Subsequent to the final high-temperature process, a polysilicon layer 150 is deposited on the back surface 160 of the substrate 110. The polysilicon layer 150 may have a thickness in the rough order of magnitude of 0.25 to 1.5 micrometers. The polysilicon layer 150 is heavily doped by incorporation of impurities of the same conductivity type as the substrate 110. Polysilicon doping may be performed in situ during deposition or subsequently by deposition of a dopant source layer (e.g., POCl3 for n-type substrates) or other means. The photodiode structure 100 is then subjected to a high-temperature thermal gettering cycle to transport crystallographic defects and unintentional impurities into the doped polysilicon layer 150. During the gettering process, which may involve oxidation of the front or back surfaces of the photodiode structure 100, dopant atoms from the polysilicon layer 150 may diffuse into the back regions of the substrate 110, forming a heavily-doped internal (native), homostructural, crystalline layer 170 within the substrate 110. The backside diffused layer 170 may initially have a thickness of rough order of magnitude 0.5 to 5 micrometers, a maximum carrier concentration of rough order of magnitude 1×1020 cm−3, and a sheet resistivity of rough order of magnitude 2 to 20Ω per square.


Following the gettering process, the doped polysilicon layer 150 and part of the backside diffused layer 170 are removed.
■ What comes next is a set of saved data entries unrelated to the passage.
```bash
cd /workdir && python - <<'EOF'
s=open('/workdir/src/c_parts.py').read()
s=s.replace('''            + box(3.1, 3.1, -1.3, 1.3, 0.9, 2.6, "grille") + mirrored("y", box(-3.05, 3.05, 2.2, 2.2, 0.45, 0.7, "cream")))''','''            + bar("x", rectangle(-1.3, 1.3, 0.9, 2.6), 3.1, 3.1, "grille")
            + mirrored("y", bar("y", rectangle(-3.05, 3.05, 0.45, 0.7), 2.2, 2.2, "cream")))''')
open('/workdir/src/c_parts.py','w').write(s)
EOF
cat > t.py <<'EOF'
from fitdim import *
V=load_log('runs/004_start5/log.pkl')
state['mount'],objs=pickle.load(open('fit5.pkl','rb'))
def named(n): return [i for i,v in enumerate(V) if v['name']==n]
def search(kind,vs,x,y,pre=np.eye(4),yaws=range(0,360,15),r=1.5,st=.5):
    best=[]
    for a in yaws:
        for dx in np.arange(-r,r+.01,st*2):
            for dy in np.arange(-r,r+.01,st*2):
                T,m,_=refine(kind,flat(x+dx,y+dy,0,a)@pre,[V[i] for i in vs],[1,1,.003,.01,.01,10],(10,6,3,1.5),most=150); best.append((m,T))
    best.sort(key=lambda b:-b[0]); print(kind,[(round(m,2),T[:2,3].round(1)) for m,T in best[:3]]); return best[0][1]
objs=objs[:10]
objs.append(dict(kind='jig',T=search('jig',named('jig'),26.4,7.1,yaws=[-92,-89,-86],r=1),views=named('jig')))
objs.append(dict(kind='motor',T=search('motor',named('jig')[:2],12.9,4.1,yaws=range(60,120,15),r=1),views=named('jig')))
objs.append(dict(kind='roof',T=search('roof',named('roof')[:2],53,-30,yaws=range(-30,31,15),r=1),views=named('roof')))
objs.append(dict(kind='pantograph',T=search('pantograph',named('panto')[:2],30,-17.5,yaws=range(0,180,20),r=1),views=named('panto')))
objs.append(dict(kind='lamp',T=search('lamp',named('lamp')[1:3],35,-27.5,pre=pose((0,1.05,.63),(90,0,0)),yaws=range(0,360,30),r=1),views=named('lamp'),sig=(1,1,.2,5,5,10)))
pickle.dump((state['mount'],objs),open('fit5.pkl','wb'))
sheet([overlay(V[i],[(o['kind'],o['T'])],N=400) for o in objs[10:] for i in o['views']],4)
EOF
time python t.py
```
Removal of the polysilicon gettering layer 150 and the portion of the backside diffused layer 170 may be accomplished by wet-chemical etching, ion-assisted etching (plasma or reactive-ion etching) singly or in combination, or by other means.


The backside diffused layer 170 is thinned to a final thickness compatible with high external quantum efficiency, low leakage current, and conductivity adequate to facilitate uniform backside biasing. The backside diffused layer 170 may have a final thickness of rough order of magnitude range of 0.25 to 1.0 micrometers and a sheet resistivity in the approximate range of 50 to 1000Ω per square.


Referring to FIG. 2, the backside-thinned photodiode array structure 200 includes all the frontside layers, interfaces and other features as the unfinished photodiode structure 170 of FIG. 1. Additional layers, interfaces or features may be formed upon the front surface 130 of the substrate 110 prior to backside thinning, to provide external contacts to the gates 120 or additional doped layers 140, to provide readout circuits, or for other purposes. The backside-thinned photodiode array 200 includes a thinned backside diffused layer 270 that forms the bias electrode layer for the photodiode array structure. The thinning process also creates a new back surface 260 on the substrate 110.


Subsequent to backside thinning, one or more additional external (non-native) layers 280 may be formed over the new back surface 260 to decrease the reflectivity of the structure at the optical wavelengths of interest or to enhance the backside conductivity of the structure. In contrast to the ultra-thin backside contact structures employed in the prior art, the thick, robust bias electrode layers 270 of the backside-thinned structure 200 are sufficiently conductive to render such conductivity enhancement unnecessary. Therefore, a wide choice of single- or multi-layer dielectric anti-reflective coating structures may be used to optimize the external quantum efficiency of the photodiode array. Such optimization is not usually possible in the prior art, because there is a very limited selection of transparent conductive layers such as indium-tin oxide [ITO] that can be used to enhance the back surface conductivity. These materials, therefore, afford a similarly limited choice of optical properties to be used in designing conductive, anti-reflective coating structures. In general, photodiode arrays equipped with anti-reflection coating structures formed using transparent conductors will exhibit higher reflectivities than those using properly-designed dielectric anti-reflection coating structures.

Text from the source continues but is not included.